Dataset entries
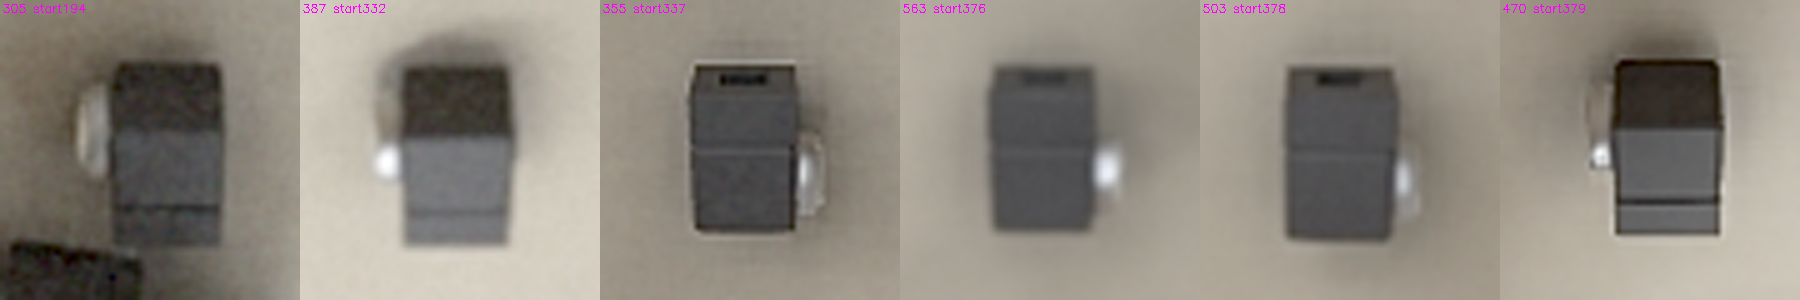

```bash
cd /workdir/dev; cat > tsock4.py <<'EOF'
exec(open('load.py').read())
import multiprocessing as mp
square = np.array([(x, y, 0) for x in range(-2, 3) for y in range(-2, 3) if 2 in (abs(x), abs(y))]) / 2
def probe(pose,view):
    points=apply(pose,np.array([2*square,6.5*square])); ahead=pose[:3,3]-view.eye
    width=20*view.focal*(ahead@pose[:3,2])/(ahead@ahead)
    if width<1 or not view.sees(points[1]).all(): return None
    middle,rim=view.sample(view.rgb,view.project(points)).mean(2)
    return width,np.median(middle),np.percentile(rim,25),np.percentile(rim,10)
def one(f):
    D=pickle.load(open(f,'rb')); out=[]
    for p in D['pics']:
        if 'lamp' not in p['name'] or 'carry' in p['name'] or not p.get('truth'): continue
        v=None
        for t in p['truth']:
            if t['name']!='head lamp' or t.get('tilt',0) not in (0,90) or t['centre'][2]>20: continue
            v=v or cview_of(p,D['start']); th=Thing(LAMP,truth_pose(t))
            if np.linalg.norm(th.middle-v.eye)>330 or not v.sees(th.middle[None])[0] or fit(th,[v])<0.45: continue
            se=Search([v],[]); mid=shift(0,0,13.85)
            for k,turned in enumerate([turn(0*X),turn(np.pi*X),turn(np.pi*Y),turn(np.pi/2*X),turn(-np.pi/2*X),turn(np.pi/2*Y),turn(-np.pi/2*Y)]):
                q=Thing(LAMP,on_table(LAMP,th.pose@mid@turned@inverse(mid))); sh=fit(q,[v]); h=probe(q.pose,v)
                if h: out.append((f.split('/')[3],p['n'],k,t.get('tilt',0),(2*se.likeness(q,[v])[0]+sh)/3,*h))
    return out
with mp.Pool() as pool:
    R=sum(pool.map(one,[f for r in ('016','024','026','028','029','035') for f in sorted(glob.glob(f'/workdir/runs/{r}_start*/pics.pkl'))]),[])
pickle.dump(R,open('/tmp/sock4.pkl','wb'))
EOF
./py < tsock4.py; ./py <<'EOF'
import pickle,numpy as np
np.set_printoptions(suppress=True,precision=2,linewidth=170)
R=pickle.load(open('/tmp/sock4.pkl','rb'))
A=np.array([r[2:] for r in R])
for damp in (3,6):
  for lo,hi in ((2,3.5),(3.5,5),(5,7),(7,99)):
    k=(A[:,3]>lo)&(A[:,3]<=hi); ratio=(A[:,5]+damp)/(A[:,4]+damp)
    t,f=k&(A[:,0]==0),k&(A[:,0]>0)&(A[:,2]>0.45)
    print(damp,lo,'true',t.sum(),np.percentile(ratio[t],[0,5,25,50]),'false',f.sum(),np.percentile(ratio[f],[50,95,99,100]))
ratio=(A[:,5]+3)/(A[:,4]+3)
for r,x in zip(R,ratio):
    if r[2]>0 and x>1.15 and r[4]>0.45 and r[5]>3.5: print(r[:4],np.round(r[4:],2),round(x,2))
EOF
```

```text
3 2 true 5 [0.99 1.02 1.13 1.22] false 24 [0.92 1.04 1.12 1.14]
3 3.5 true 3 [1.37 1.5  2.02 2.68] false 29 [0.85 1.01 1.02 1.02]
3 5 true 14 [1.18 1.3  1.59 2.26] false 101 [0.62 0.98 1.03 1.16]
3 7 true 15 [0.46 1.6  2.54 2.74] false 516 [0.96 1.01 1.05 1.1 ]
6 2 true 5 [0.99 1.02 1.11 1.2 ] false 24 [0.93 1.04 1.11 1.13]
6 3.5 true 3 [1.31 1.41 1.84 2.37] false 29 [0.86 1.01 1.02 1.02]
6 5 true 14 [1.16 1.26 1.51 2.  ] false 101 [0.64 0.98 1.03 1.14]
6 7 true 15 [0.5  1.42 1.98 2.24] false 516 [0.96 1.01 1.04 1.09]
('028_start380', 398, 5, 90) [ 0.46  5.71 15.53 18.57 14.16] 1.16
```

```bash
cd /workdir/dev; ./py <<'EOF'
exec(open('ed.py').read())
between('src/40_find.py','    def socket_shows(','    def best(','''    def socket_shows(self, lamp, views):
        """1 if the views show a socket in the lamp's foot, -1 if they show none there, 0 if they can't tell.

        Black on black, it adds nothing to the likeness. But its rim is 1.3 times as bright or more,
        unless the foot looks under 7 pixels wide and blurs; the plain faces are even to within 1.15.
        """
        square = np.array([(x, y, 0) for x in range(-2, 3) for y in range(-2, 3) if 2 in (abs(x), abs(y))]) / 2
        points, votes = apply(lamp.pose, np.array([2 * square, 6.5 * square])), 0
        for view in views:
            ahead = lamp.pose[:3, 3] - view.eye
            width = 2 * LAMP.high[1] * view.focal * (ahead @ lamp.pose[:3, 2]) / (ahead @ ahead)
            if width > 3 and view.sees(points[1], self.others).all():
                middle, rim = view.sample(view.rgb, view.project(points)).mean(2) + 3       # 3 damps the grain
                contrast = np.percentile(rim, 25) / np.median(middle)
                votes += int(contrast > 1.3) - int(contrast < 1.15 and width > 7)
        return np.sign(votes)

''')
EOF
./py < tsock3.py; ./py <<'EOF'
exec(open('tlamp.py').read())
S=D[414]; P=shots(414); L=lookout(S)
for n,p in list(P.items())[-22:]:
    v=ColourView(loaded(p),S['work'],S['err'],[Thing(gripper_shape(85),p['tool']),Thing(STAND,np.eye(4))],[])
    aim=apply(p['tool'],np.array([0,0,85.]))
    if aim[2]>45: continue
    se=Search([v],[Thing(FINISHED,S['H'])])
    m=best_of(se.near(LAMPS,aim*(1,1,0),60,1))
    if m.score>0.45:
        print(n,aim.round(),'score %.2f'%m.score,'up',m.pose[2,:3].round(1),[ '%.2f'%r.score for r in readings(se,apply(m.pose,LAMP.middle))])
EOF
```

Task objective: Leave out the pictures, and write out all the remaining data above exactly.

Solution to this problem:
```bash
cd /workdir/dev; cat > tsock4.py <<'EOF'
exec(open('load.py').read())
import multiprocessing as mp
square = np.array([(x, y, 0) for x in range(-2, 3) for y in range(-2, 3) if 2 in (abs(x), abs(y))]) / 2
def probe(pose,view):
    points=apply(pose,np.array([2*square,6.5*square])); ahead=pose[:3,3]-view.eye
    width=20*view.focal*(ahead@pose[:3,2])/(ahead@ahead)
    if width<1 or not view.sees(points[1]).all(): return None
    middle,rim=view.sample(view.rgb,view.project(points)).mean(2)
    return width,np.median(middle),np.percentile(rim,25),np.percentile(rim,10)
def one(f):
    D=pickle.load(open(f,'rb')); out=[]
    for p in D['pics']:
        if 'lamp' not in p['name'] or 'carry' in p['name'] or not p.get('truth'): continue
        v=None
        for t in p['truth']:
            if t['name']!='head lamp' or t.get('tilt',0) not in (0,90) or t['centre'][2]>20: continue
            v=v or cview_of(p,D['start']); th=Thing(LAMP,truth_pose(t))
            if np.linalg.norm(th.middle-v.eye)>330 or not v.sees(th.middle[None])[0] or fit(th,[v])<0.45: continue
            se=Search([v],[]); mid=shift(0,0,13.85)
            for k,turned in enumerate([turn(0*X),turn(np.pi*X),turn(np.pi*Y),turn(np.pi/2*X),turn(-np.pi/2*X),turn(np.pi/2*Y),turn(-np.pi/2*Y)]):
                q=Thing(LAMP,on_table(LAMP,th.pose@mid@turned@inverse(mid))); sh=fit(q,[v]); h=probe(q.pose,v)
                if h: out.append((f.split('/')[3],p['n'],k,t.get('tilt',0),(2*se.likeness(q,[v])[0]+sh)/3,*h))
    return out
with mp.Pool() as pool:
    R=sum(pool.map(one,[f for r in ('016','024','026','028','029','035') for f in sorted(glob.glob(f'/workdir/runs/{r}_start*/pics.pkl'))]),[])
pickle.dump(R,open('/tmp/sock4.pkl','wb'))
EOF
./py < tsock4.py; ./py <<'EOF'
import pickle,numpy as np
np.set_printoptions(suppress=True,precision=2,linewidth=170)
R=pickle.load(open('/tmp/sock4.pkl','rb'))
A=np.array([r[2:] for r in R])
for damp in (3,6):
  for lo,hi in ((2,3.5),(3.5,5),(5,7),(7,99)):
    k=(A[:,3]>lo)&(A[:,3]<=hi); ratio=(A[:,5]+damp)/(A[:,4]+damp)
    t,f=k&(A[:,0]==0),k&(A[:,0]>0)&(A[:,2]>0.45)
    print(damp,lo,'true',t.sum(),np.percentile(ratio[t],[0,5,25,50]),'false',f.sum(),np.percentile(ratio[f],[50,95,99,100]))
ratio=(A[:,5]+3)/(A[:,4]+3)
for r,x in zip(R,ratio):
    if r[2]>0 and x>1.15 and r[4]>0.45 and r[5]>3.5: print(r[:4],np.round(r[4:],2),round(x,2))
EOF
```

```text
3 2 true 5 [0.99 1.02 1.13 1.22] false 24 [0.92 1.04 1.12 1.14]
3 3.5 true 3 [1.37 1.5  2.02 2.68] false 29 [0.85 1.01 1.02 1.02]
3 5 true 14 [1.18 1.3  1.59 2.26] false 101 [0.62 0.98 1.03 1.16]
3 7 true 15 [0.46 1.6  2.54 2.74] false 516 [0.96 1.01 1.05 1.1 ]
6 2 true 5 [0.99 1.02 1.11 1.2 ] false 24 [0.93 1.04 1.11 1.13]
6 3.5 true 3 [1.31 1.41 1.84 2.37] false 29 [0.86 1.01 1.02 1.02]
6 5 true 14 [1.16 1.26 1.51 2.  ] false 101 [0.64 0.98 1.03 1.14]
6 7 true 15 [0.5  1.42 1.98 2.24] false 516 [0.96 1.01 1.04 1.09]
('028_start380', 398, 5, 90) [ 0.46  5.71 15.53 18.57 14.16] 1.16
```

```bash
cd /workdir/dev; ./py <<'EOF'
exec(open('ed.py').read())
between('src/40_find.py','    def socket_shows(','    def best(','''    def socket_shows(self, lamp, views):
        """1 if the views show a socket in the lamp's foot, -1 if they show none there, 0 if they can't tell.

        Black on black, it adds nothing to the likeness. But its rim is 1.3 times as bright or more,
        unless the foot looks under 7 pixels wide and blurs; the plain faces are even to within 1.15.
        """
        square = np.array([(x, y, 0) for x in range(-2, 3) for y in range(-2, 3) if 2 in (abs(x), abs(y))]) / 2
        points, votes = apply(lamp.pose, np.array([2 * square, 6.5 * square])), 0
        for view in views:
            ahead = lamp.pose[:3, 3] - view.eye
            width = 2 * LAMP.high[1] * view.focal * (ahead @ lamp.pose[:3, 2]) / (ahead @ ahead)
            if width > 3 and view.sees(points[1], self.others).all():
                middle, rim = view.sample(view.rgb, view.project(points)).mean(2) + 3       # 3 damps the grain
                contrast = np.percentile(rim, 25) / np.median(middle)
                votes += int(contrast > 1.3) - int(contrast < 1.15 and width > 7)
        return np.sign(votes)

''')
EOF
./py < tsock3.py; ./py <<'EOF'
exec(open('tlamp.py').read())
S=D[414]; P=shots(414); L=lookout(S)
for n,p in list(P.items())[-22:]:
    v=ColourView(loaded(p),S['work'],S['err'],[Thing(gripper_shape(85),p['tool']),Thing(STAND,np.eye(4))],[])
    aim=apply(p['tool'],np.array([0,0,85.]))
    if aim[2]>45: continue
    se=Search([v],[Thing(FINISHED,S['H'])])
    m=best_of(se.near(LAMPS,aim*(1,1,0),60,1))
    if m.score>0.45:
        print(n,aim.round(),'score %.2f'%m.score,'up',m.pose[2,:3].round(1),[ '%.2f'%r.score for r in readings(se,apply(m.pose,LAMP.middle))])
EOF
```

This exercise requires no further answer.